I bring this up because I have experienced this with more than 3 people now. One of which is an actual friend that I made a few years back at school. She is 10 years younger than me, as is everyone else that I seem to have this issue with. With her what I do now is if she wants to catch up with me via text I immediately make plans with her to meet face to face and catch up. I have known her for close to 3 years now and she has picked up the phone for me once in that time. If I didn’t like her so much this nonsense would be a deal breaker (as inflection is lost in text let me clarify, that last sentence was expressed with mild jest).

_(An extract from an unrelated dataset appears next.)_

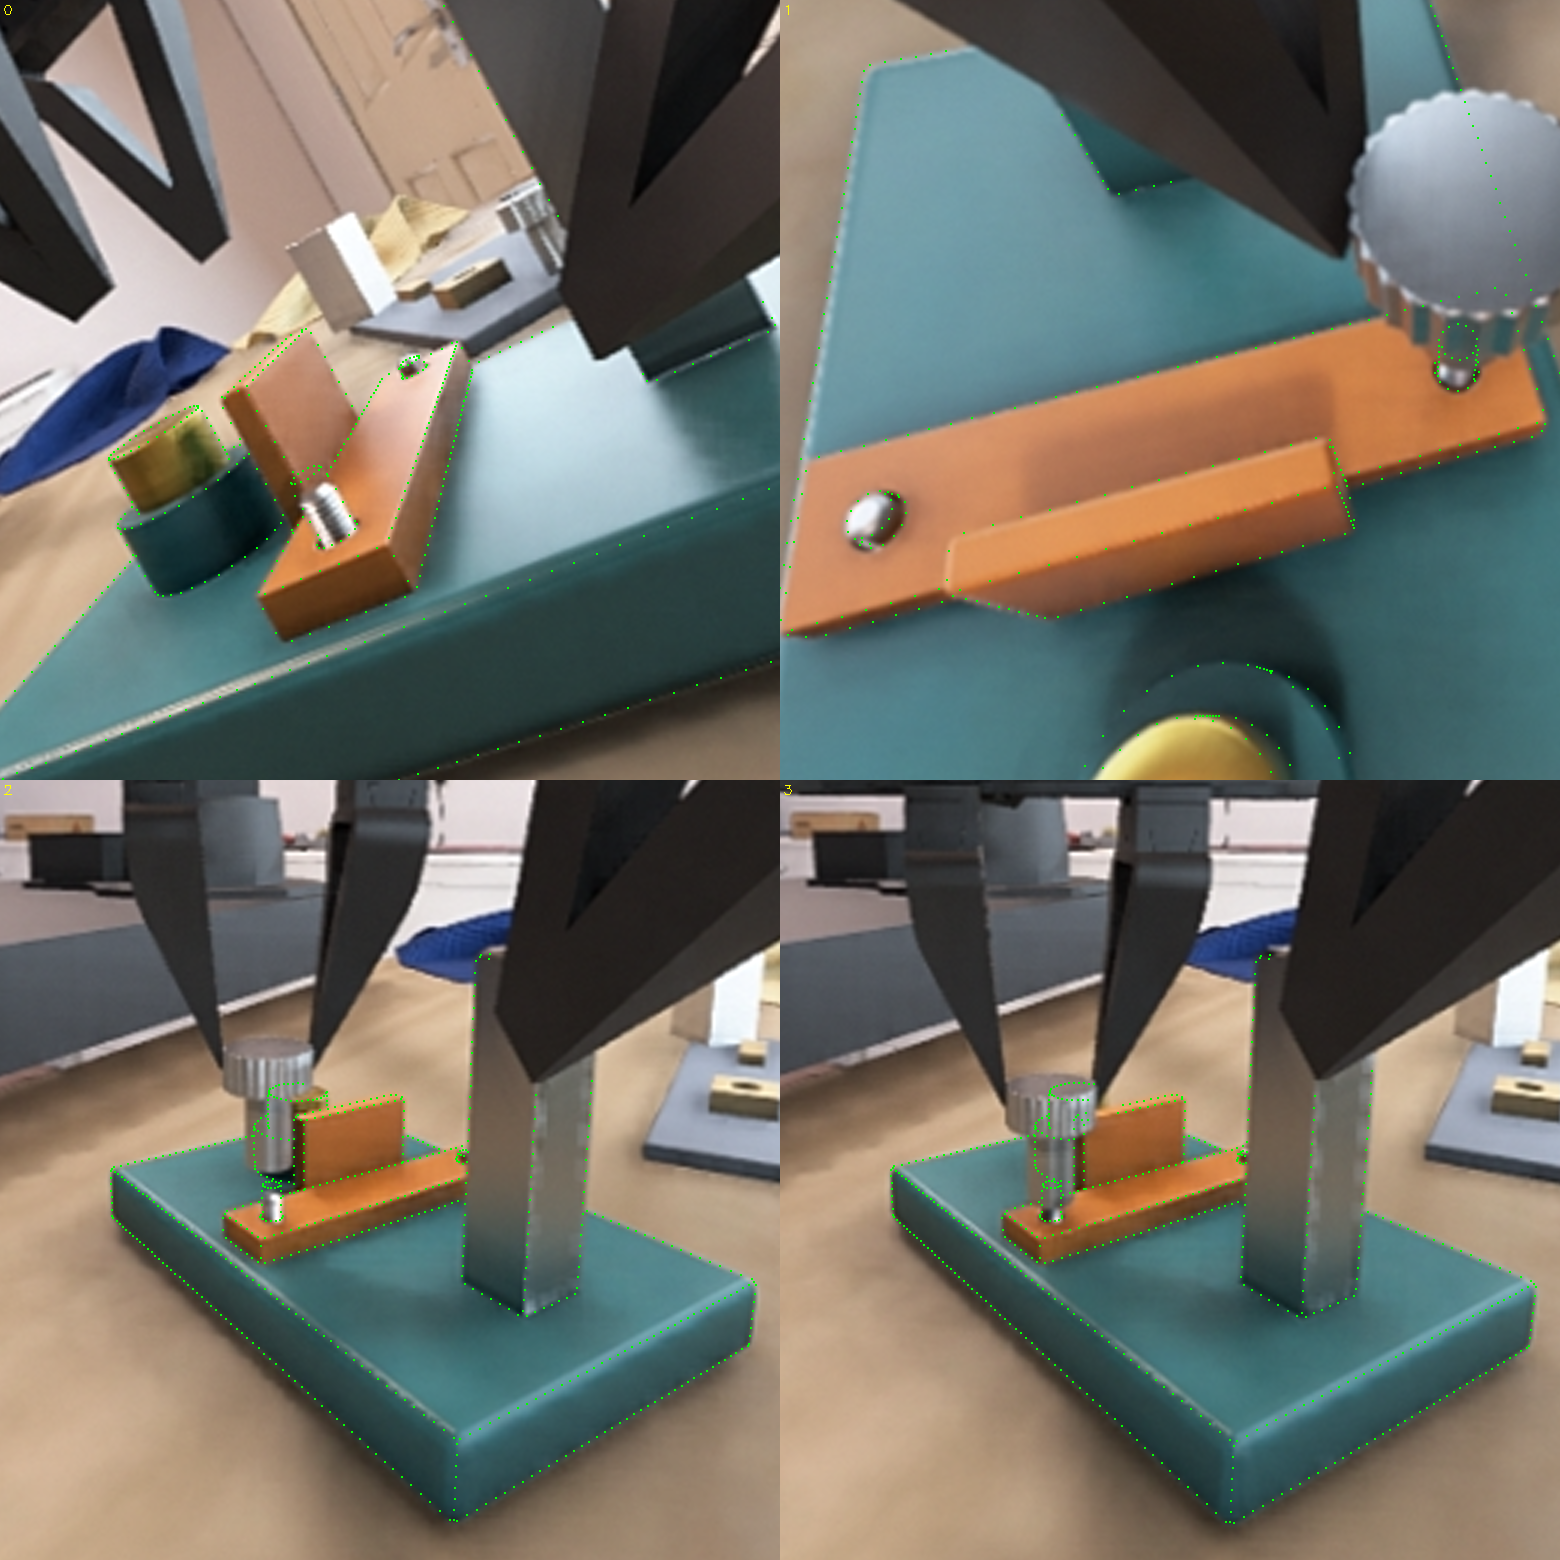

My most recent experience was especially frustrating. I was assigned a partner for a short skit to be preformed in class about “appropriate self-disclosure with a client”. My classmate and I are to develop a 1-2 minute skit that is an example of this, easy enough. I had about three ideas before I even left class. To me this requires a five minute brainstorm by phone and we are ready. The classmate and I swap numbers and agree to contact each other over the weekend. She contacts me Friday and explains she would like to get together in person to discuss our skit. I agree to this and we start going over our schedules together, all via text. At one point the convo is getting pretty involved and I decide it would be easier to just hammer things out in a quick call. No answer, shocker. Then I do not hear from her for two days. I try to call again last yesterday, no answer. Also after sending a text I receive no response. I chalk it up to it being Super Bowl Sunday and decide to wait to hear from her. This morning I check in with her through two texts and she finally gets back to me saying she has sketchy cell service and does not always receive texts. All the more reason to speak by phone. She finally agreed to answer my call and it took 30 seconds to make a plan to meet. I mean really, what a waste of energy.

I do not understand this way of communicating and find it truly lacking. Not to mention this nonsense does not fly in the “real” world. I did, on occasion, text with my executives when I worked at the hospital because they were often in meetings but you better believe that if a client or your boss calls you have to answer that phone.

Ultimately I just feel like you lose so much of the connection when communicating like this. I will always prefer to discuss serious matters in person, everyday matters are fine by phone. Let me give an example of what I mean by losing the connection… One of my best girlfriends and I talk by phone about every other week. She has a child and a crazy schedule as do I with school and the things that keep me busy. We do not get to see each other as often as I would like but these calls we have tide me over until I can spend time with her in person. I have never felt as good from a text message as I do after getting to hear her voice on a half hour phone call. We talk, we laugh and I feel like she is in the room with me. Not to mention it meas something to me that she devoted a whole half hour of her busy day just to speak with me. That is the connection. A text can never replace her laugh, it will never feel as good as hearing her voice. That is what is lost.